Le projet que conduit depuis des années Wu Ming est la possibilité de conjuguer différents langages, de nouvelles syntaxes, des communications inexplorées. Un parcours qui n’a rien d’un avant-gardisme littéraire. Il est le fruit d’années de recherches et d’écriture aux racines de notre culture occidentale, et ce n’est pas par hasard qu’ont été choisis les lieux de la colonisation de l’Amérique. Les lacérations qui bouleversent la vie d’une communauté métisse, que se disputent loyalistes et rebelles, conduisent les rois iroquois des forêts américaines à Londres pour négocier l’alliance avec les rebelles.

En plus d’être un roman, "Manituana" est présenté comme un projet culturel et un monde virtuel interactif. Grâce à Google Earth, le décor tout entier (lieux de batailles, villages, voies d’eau, etc.) entre sur le site entre photos satellitaires et cartes anciennes. En cliquant sur différents segments, on ouvre des fenêtres d’images, d’informations, de nouvelles histoires et d’autres énigmes à résoudre. Les personnages historiques se mêlent à ceux de l’invention, les événements documents à ceux imaginés, l’histoire écrite des européens aux mythes iroquois : le résultat est un roman paroxystique qui, en certains cas mime le goût du XVIIème siècle pour l’exotique et le primitif.

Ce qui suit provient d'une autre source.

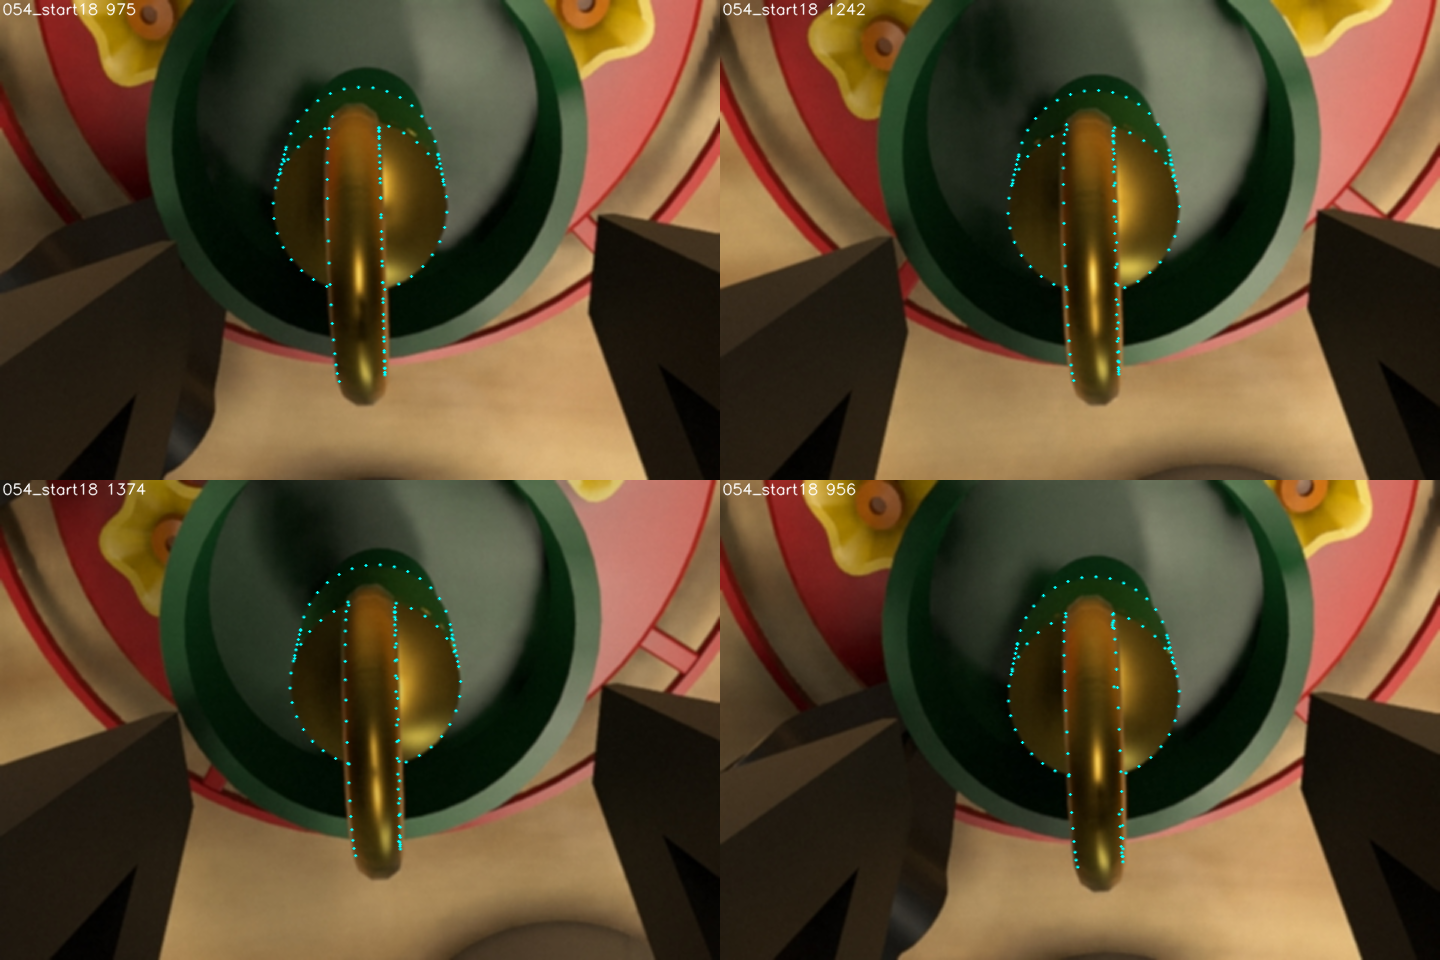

Comme les livres de Wu Ming sont ciselés avec une perfection et une perversion presque dantesque, on peut lire entre les plis de cette nation indienne une référence à notre actualité et à nos problèmes d’intégration, de liberté, d’exportation des cultures, d’imposition des valeurs. Nos bons sauvages qui lisent Diderot dans les forêts américaines deviennent vite les coqueluches de la cour, après en avoir découvert les rituels grotesques en même temps que l’art des feux d’artifice, la Tamise puante, la misère des rues, les bandes de détrousseurs déguisés, ils retourneront combattre pour leurs terres.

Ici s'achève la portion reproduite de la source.